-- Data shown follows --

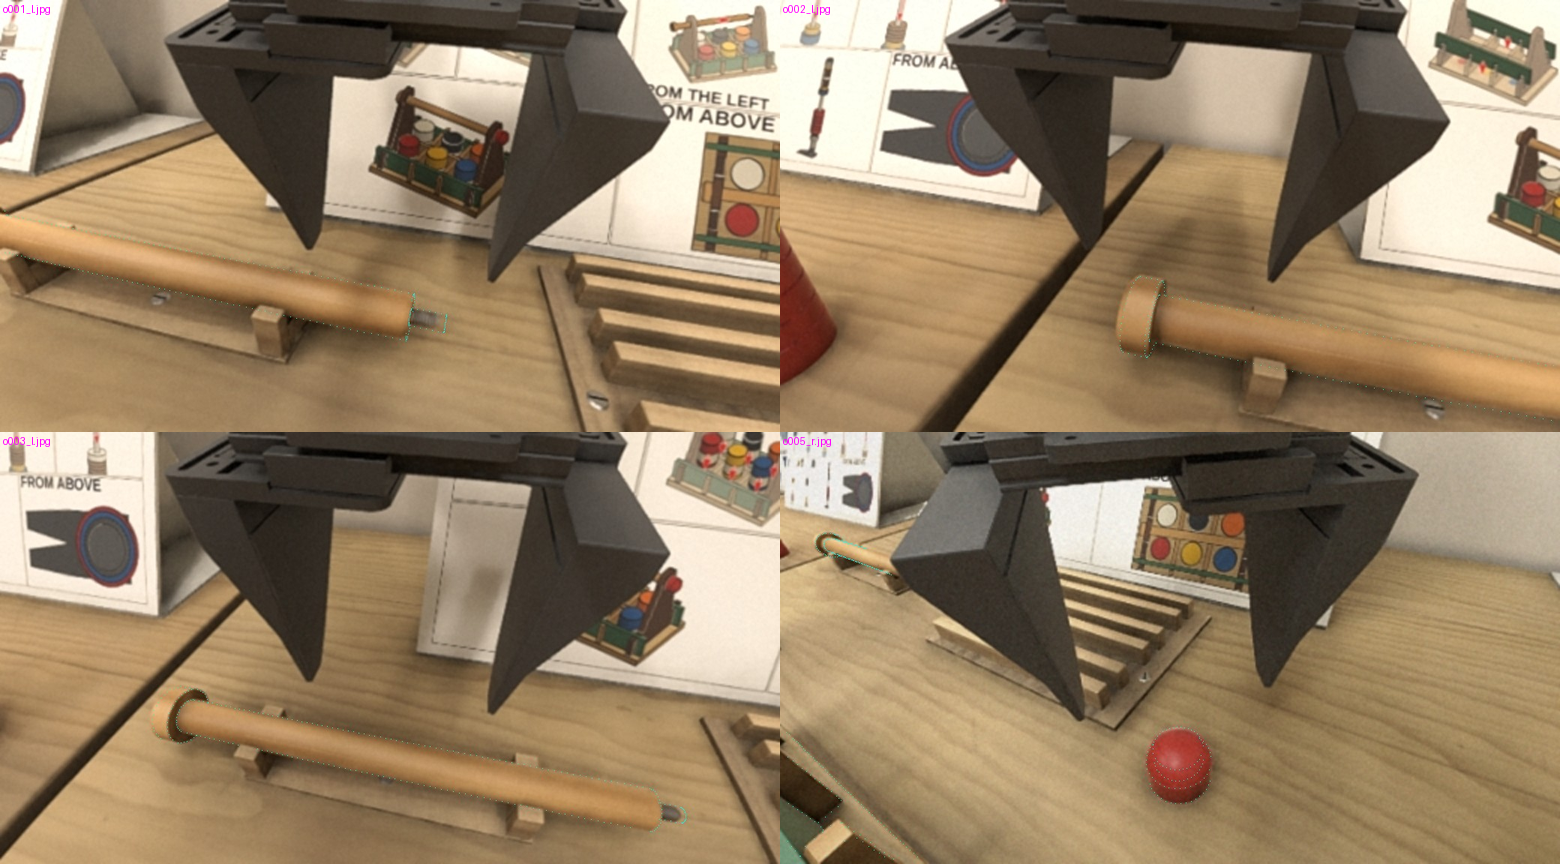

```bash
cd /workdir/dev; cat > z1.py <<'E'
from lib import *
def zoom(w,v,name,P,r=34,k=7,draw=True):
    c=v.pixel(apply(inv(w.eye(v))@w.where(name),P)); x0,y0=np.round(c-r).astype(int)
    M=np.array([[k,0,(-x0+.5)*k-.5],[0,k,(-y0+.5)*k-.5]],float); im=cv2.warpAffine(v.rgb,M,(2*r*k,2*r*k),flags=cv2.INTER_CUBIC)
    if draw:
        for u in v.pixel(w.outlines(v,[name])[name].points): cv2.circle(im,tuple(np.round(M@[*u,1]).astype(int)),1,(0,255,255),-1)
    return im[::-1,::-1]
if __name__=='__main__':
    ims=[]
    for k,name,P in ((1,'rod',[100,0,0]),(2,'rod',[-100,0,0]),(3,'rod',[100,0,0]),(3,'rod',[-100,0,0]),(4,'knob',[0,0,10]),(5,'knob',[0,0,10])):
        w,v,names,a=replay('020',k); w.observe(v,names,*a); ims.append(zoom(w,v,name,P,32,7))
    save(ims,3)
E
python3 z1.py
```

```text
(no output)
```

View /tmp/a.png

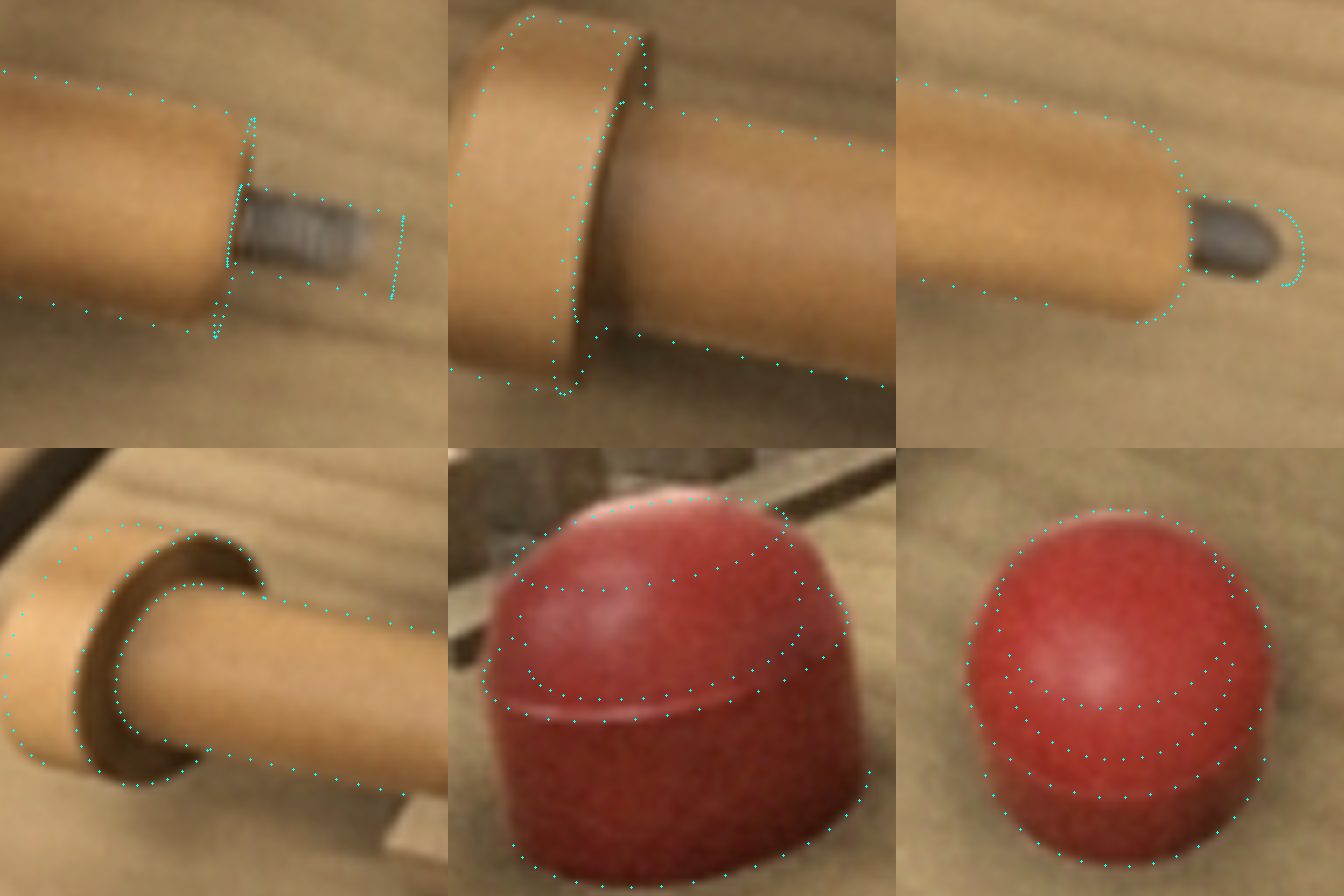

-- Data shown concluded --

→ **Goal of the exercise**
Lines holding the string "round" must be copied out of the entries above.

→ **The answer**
    c=v.pixel(apply(inv(w.eye(v))@w.where(name),P)); x0,y0=np.round(c-r).astype(int)
        for u in v.pixel(w.outlines(v,[name])[name].points): cv2.circle(im,tuple(np.round(M@[*u,1]).astype(int)),1,(0,255,255),-1)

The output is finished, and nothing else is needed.